絞り羽根が 9枚なので光芒は 18本出ます。光源との角度次第では若干フレア・ゴーストが出やすい気がしますが、個人的にはまあ許容範囲内かな。

撮影サンプル-12

焦点距離 70mm と出ていますが、「α7CⅡ」の「スーパー 35mm モード」を ON にして 105mm 相当での撮影です。約 1,400万画素での撮影となりますが、ブログ掲載程度なら全く問題無さそうです。

撮影サンプル-13

撮影サンプル-14

撮影サンプル-15

撮影サンプル-16

サンプル写真は今後いいのが撮れたら入れ替えるかも。

■ 「FE 20-70mm F4 G(SEL2070G)」を使ってみて

標準ズームはこれまでの「α6700」+ TAMRON「17-70mm F/2.8 Di III-A VC RXD (Model B070)」という組合せで使っていました。この組合せではフルサイズ機換算で 25.5mm ~ 105mm 相当の焦点距離がカバー出来ていたわけですが、「α7CⅡ」+「FE 20-70mm F4 G(SEL2070G)」という組合せに変えたことで 20mm ~ 70mm、更に「スーパー 35mm モード」を使えば 105mm 相当までと、1本のレンズでより広い領域をカバーすることが出来るようになりました。

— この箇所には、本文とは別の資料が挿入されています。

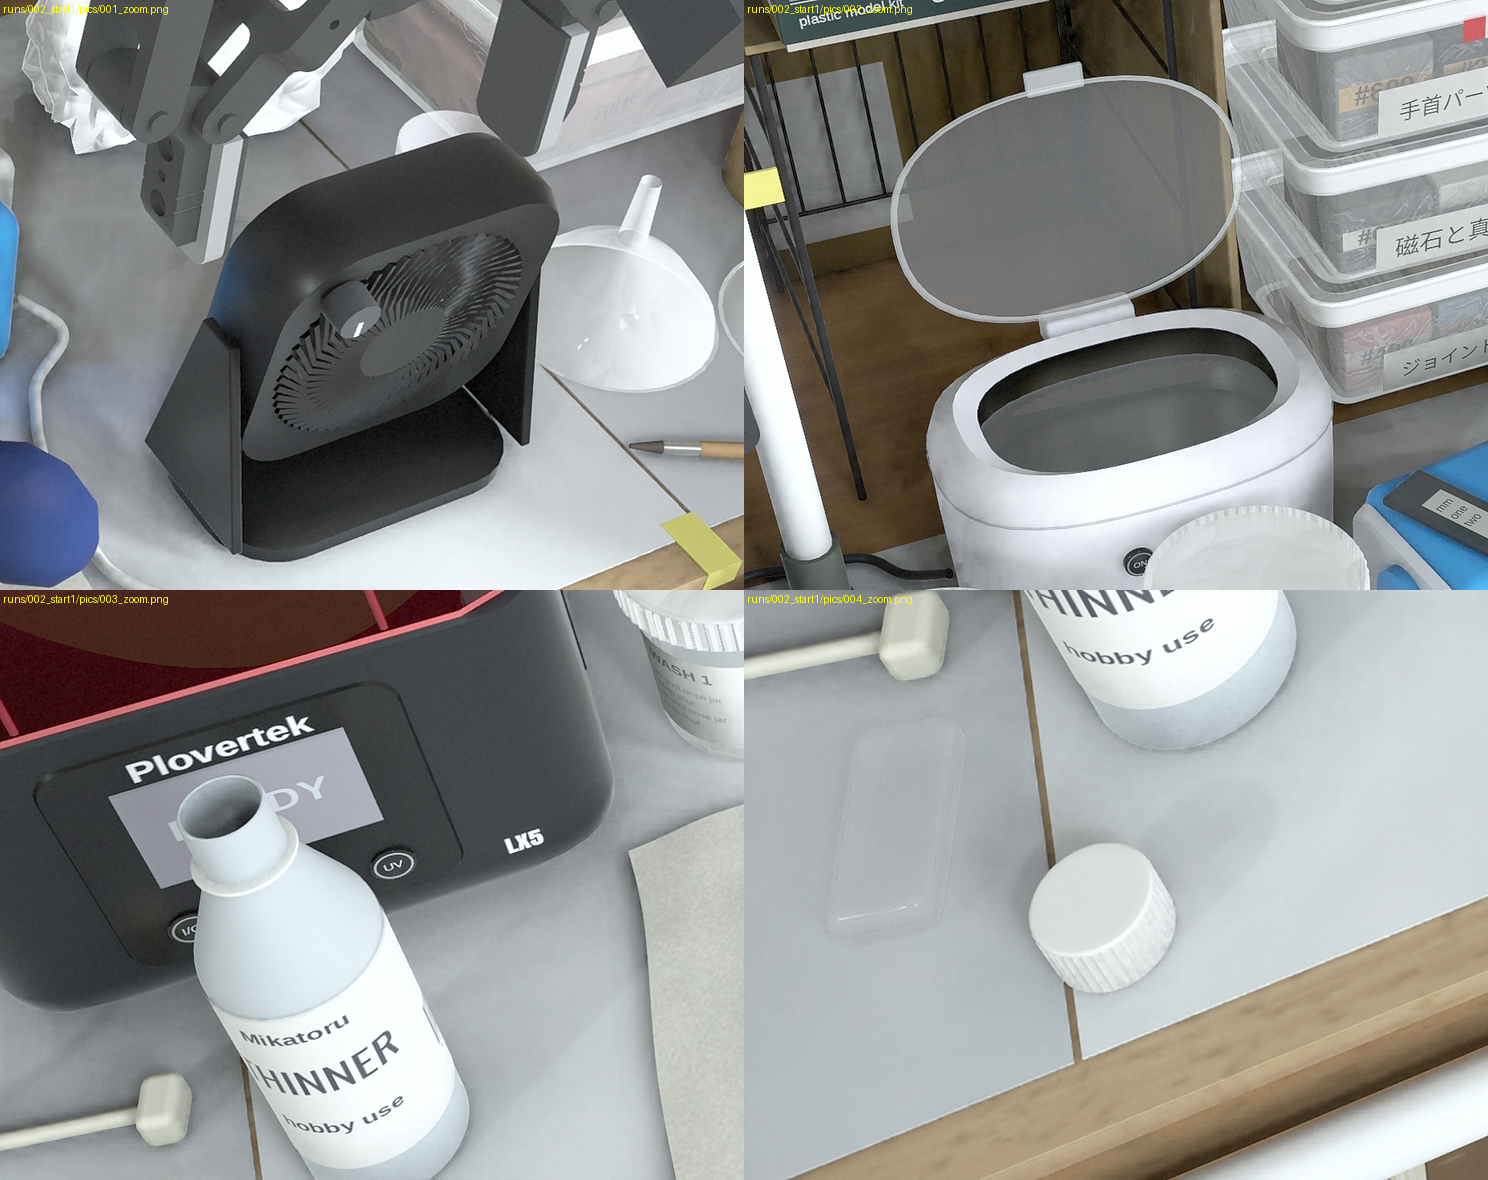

おまけに APS-C機からフルサイズ機へ変更したのにも関わらず、全体の重量ではむしろ少し軽くなりました。「α7CⅡ」に「SEL2070G」を装着し、ベースプレートリストストラップ を取り付けた状態で 1,160g 程度です。レンズの全長も短いですし、パニアバッグに入れてサイクリングに持ち出す私の様な使い方には非常にマッチしていると思います。

α7CⅡ+ SEL2070G

「広角の 1mm の差は大きい」とはよく聞く話ですが、この広角側が 20mm から使えるというのが本当に使い勝手がいいですね。絞り開放の最小値が F4 というのは確かにボケの量などの面で物足りない部分もありますが、テレ側を上手く使えばそれなりのボケ感は得られますし、「α7CⅡ」の手ブレ補正機能が強力なので夜景などの撮影でも結構頑張ってくれることも分かりました。

「SEL2070G」は、20mm ~ 70mm という、他には無いユニークな焦点距離領域をカバーしてくれるズームレンズです。先程も触れた「スーパー 35mm モード」を使用すれば 105mm 相当までの撮影も可能ですし、ここから更に「超解像ズーム」を使うという奥の手も用意されています。

標準ズームレンズの多くは 24mm や 28mm スタートですが、” もうちょっと広く撮れれば ” という願望も 1本で叶えてくれるこのレンズ、旅に持ち出すにはまさに打って付けの 1本ではないでしょうか。